Ausgangspunkt der Affäre sind die Vorwürfe gegen den vom Dienst suspendierten Inspekteur der Polizei. Der soll versucht haben, eine Kollegin zum Sex zu überreden. Dabei soll er auch darauf hingewiesen haben, dass er über ihre Beförderung entscheide. Seit November ermittelt die Staatsanwaltschaft gegen den ranghöchsten Polizeibeamten des Landes.

Strobl: Keine parteipolitisch motivierte Beförderungspraxis in der Polizei

In der Sitzung des Untersuchungsausschusses ging es ebenfalls um das Thema sexuelle Belästigung in Landesbehörden und um die Beförderungspraxis in der Polizeiführung. Den Vorwurf einer parteipolitisch motivierten Beförderungspraxis wies Strobl entschieden von sich. Dieser sei "bösartig und wahrheitswidrig", so der Minister.

SPD-Obmann Binder zeigte sich weniger zufrieden mit den Antworten des Ministers. Er sei erstaunt gewesen, dass Strobl bei ziemlich vielen Dingen nicht beteiligt oder unwissend gewesen sei. Der Minister habe wenig Ahnung gehabt, wie ein Auswahlverfahren für den Inspekteur der Polizei laufe, so Binder.

Ebenfalls im Fokus der kritischen Fragen stand der Zeitablauf im Ministerium, von der ersten Informationen zur sexuellen Belästigung bis zur Entscheidung, die Staatsanwaltschaft zu informieren. Nach Angaben Strobls seien dabei mehrere Tage vergangen. Der Minister erklärte, dass Überprüfungen der Grund für diesen Verzug waren. Auch die Abgabe der Dienstwaffe des Inspekteurs hätte geregelt werden müssen.

Innenminister beklagt persönlichen Charakter der Debatte

Zu Beginn seiner Aussage hatte Strobl beklagt, dass es in der aktuellen Debatte nicht mehr um die Vorwürfe gegen den Inspekteur der Polizei wegen sexueller Belästigung gehe. Das eigentliche Thema der Affäre sei aus dem Mittelpunkt geraten und einer "parteipolitischen, ja persönlichen Auseinandersetzung" gewichen, kritisierte der CDU-Politiker, der als Innenminister auch für die Polizei im Land verantwortlich ist.

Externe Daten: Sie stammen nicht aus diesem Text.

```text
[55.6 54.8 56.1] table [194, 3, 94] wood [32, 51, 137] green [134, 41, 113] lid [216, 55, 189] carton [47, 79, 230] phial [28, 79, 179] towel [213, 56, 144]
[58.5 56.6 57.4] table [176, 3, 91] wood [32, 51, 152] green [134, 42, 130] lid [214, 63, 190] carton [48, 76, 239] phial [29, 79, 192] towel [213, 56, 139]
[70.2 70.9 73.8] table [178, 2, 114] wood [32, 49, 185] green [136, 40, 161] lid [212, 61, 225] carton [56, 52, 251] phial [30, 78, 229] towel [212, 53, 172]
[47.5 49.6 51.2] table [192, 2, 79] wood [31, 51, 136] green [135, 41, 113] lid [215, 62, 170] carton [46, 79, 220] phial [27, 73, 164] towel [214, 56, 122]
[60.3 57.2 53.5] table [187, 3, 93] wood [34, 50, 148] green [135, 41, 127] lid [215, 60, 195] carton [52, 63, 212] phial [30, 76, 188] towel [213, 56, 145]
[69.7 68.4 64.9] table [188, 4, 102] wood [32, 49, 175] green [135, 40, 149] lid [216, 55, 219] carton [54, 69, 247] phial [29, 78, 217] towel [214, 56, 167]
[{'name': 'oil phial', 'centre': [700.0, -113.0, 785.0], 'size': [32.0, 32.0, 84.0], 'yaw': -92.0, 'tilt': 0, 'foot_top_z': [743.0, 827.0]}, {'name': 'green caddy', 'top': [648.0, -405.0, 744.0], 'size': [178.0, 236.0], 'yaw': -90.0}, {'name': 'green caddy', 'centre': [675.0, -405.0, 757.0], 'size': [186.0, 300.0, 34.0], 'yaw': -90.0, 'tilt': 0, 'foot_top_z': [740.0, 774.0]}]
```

Im Untersuchungsausschuss ging es auch um die Frage, inwieweit die Karriere des inzwischen suspendierten Polizeiinspekteurs im Innenministerium überprüft worden war. Hierzu merkte Strobl an, dass der Inspekteur auch unter Amtsvorgängern exzellente Bewertungen erhalten hätte. Den Befragungen zugrunde liegen ein 87-seitiger Regierungsbericht und 420.000 Seiten Aktenmaterial.